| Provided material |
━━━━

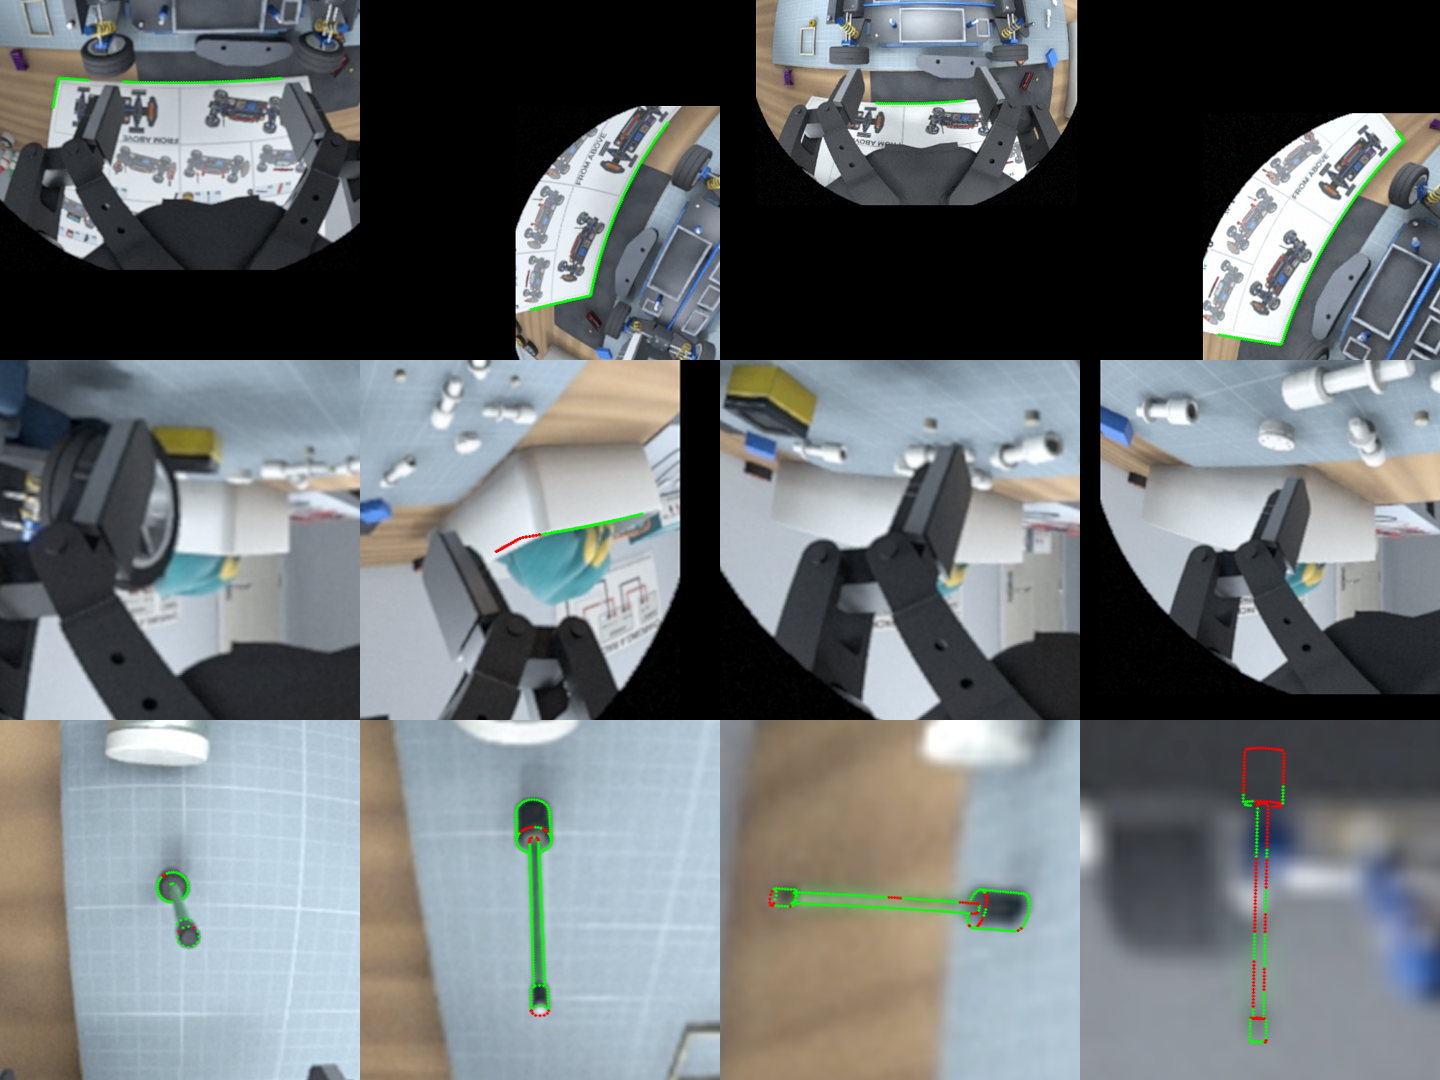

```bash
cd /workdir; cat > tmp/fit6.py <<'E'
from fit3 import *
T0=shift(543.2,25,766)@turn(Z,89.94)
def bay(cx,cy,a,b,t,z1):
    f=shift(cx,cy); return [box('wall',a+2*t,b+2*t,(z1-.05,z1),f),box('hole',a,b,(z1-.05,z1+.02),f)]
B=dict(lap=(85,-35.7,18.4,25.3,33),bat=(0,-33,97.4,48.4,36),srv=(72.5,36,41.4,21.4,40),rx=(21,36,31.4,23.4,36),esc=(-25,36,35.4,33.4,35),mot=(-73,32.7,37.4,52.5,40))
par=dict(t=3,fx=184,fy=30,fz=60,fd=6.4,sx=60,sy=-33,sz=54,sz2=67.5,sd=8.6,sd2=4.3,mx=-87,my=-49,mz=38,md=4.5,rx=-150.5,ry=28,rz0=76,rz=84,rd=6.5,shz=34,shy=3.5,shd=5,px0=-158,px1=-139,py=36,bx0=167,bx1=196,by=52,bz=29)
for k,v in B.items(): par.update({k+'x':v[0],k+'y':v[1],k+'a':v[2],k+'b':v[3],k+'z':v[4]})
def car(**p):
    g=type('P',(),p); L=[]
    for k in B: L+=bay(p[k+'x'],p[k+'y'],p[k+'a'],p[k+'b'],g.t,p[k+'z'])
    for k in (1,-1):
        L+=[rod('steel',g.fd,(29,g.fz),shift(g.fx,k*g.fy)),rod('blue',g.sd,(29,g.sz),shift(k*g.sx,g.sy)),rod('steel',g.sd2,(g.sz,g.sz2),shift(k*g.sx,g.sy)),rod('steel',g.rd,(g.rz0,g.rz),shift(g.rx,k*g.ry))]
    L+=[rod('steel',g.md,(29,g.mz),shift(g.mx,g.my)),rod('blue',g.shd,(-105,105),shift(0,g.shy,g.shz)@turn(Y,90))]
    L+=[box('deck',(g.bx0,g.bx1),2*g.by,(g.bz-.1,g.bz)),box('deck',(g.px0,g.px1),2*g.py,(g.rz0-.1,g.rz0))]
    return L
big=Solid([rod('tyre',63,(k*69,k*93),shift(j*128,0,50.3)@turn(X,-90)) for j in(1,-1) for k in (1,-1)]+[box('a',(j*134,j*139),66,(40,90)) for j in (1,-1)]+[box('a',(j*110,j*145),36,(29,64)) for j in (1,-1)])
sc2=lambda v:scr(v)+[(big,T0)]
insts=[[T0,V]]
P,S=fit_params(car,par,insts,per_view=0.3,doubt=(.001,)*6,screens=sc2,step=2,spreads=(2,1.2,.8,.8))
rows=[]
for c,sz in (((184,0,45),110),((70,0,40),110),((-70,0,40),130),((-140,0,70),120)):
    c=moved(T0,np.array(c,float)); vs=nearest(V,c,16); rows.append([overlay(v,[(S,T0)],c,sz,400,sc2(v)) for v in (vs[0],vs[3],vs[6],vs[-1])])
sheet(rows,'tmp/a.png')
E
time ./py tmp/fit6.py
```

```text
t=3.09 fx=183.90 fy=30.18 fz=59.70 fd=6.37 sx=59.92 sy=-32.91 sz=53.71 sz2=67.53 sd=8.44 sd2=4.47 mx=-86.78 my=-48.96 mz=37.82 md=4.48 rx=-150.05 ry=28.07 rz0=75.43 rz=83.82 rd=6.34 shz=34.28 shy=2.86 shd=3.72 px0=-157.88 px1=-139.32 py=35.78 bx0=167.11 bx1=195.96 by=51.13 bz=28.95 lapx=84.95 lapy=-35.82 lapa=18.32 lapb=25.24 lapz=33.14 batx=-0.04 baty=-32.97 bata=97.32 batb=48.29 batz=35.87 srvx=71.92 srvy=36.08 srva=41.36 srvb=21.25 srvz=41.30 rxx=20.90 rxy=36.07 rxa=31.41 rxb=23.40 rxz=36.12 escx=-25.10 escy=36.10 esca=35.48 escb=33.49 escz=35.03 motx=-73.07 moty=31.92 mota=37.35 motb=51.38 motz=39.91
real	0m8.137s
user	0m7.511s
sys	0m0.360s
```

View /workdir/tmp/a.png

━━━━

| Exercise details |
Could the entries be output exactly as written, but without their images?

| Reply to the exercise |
```bash
cd /workdir; cat > tmp/fit6.py <<'E'
from fit3 import *
T0=shift(543.2,25,766)@turn(Z,89.94)
def bay(cx,cy,a,b,t,z1):
    f=shift(cx,cy); return [box('wall',a+2*t,b+2*t,(z1-.05,z1),f),box('hole',a,b,(z1-.05,z1+.02),f)]
B=dict(lap=(85,-35.7,18.4,25.3,33),bat=(0,-33,97.4,48.4,36),srv=(72.5,36,41.4,21.4,40),rx=(21,36,31.4,23.4,36),esc=(-25,36,35.4,33.4,35),mot=(-73,32.7,37.4,52.5,40))
par=dict(t=3,fx=184,fy=30,fz=60,fd=6.4,sx=60,sy=-33,sz=54,sz2=67.5,sd=8.6,sd2=4.3,mx=-87,my=-49,mz=38,md=4.5,rx=-150.5,ry=28,rz0=76,rz=84,rd=6.5,shz=34,shy=3.5,shd=5,px0=-158,px1=-139,py=36,bx0=167,bx1=196,by=52,bz=29)
for k,v in B.items(): par.update({k+'x':v[0],k+'y':v[1],k+'a':v[2],k+'b':v[3],k+'z':v[4]})
def car(**p):
    g=type('P',(),p); L=[]
    for k in B: L+=bay(p[k+'x'],p[k+'y'],p[k+'a'],p[k+'b'],g.t,p[k+'z'])
    for k in (1,-1):
        L+=[rod('steel',g.fd,(29,g.fz),shift(g.fx,k*g.fy)),rod('blue',g.sd,(29,g.sz),shift(k*g.sx,g.sy)),rod('steel',g.sd2,(g.sz,g.sz2),shift(k*g.sx,g.sy)),rod('steel',g.rd,(g.rz0,g.rz),shift(g.rx,k*g.ry))]
    L+=[rod('steel',g.md,(29,g.mz),shift(g.mx,g.my)),rod('blue',g.shd,(-105,105),shift(0,g.shy,g.shz)@turn(Y,90))]
    L+=[box('deck',(g.bx0,g.bx1),2*g.by,(g.bz-.1,g.bz)),box('deck',(g.px0,g.px1),2*g.py,(g.rz0-.1,g.rz0))]
    return L
big=Solid([rod('tyre',63,(k*69,k*93),shift(j*128,0,50.3)@turn(X,-90)) for j in(1,-1) for k in (1,-1)]+[box('a',(j*134,j*139),66,(40,90)) for j in (1,-1)]+[box('a',(j*110,j*145),36,(29,64)) for j in (1,-1)])
sc2=lambda v:scr(v)+[(big,T0)]
insts=[[T0,V]]
P,S=fit_params(car,par,insts,per_view=0.3,doubt=(.001,)*6,screens=sc2,step=2,spreads=(2,1.2,.8,.8))
rows=[]
for c,sz in (((184,0,45),110),((70,0,40),110),((-70,0,40),130),((-140,0,70),120)):
    c=moved(T0,np.array(c,float)); vs=nearest(V,c,16); rows.append([overlay(v,[(S,T0)],c,sz,400,sc2(v)) for v in (vs[0],vs[3],vs[6],vs[-1])])
sheet(rows,'tmp/a.png')
E
time ./py tmp/fit6.py
```

```text
t=3.09 fx=183.90 fy=30.18 fz=59.70 fd=6.37 sx=59.92 sy=-32.91 sz=53.71 sz2=67.53 sd=8.44 sd2=4.47 mx=-86.78 my=-48.96 mz=37.82 md=4.48 rx=-150.05 ry=28.07 rz0=75.43 rz=83.82 rd=6.34 shz=34.28 shy=2.86 shd=3.72 px0=-157.88 px1=-139.32 py=35.78 bx0=167.11 bx1=195.96 by=51.13 bz=28.95 lapx=84.95 lapy=-35.82 lapa=18.32 lapb=25.24 lapz=33.14 batx=-0.04 baty=-32.97 bata=97.32 batb=48.29 batz=35.87 srvx=71.92 srvy=36.08 srva=41.36 srvb=21.25 srvz=41.30 rxx=20.90 rxy=36.07 rxa=31.41 rxb=23.40 rxz=36.12 escx=-25.10 escy=36.10 esca=35.48 escb=33.49 escz=35.03 motx=-73.07 moty=31.92 mota=37.35 motb=51.38 motz=39.91
real	0m8.137s
user	0m7.511s
sys	0m0.360s
```

View /workdir/tmp/a.png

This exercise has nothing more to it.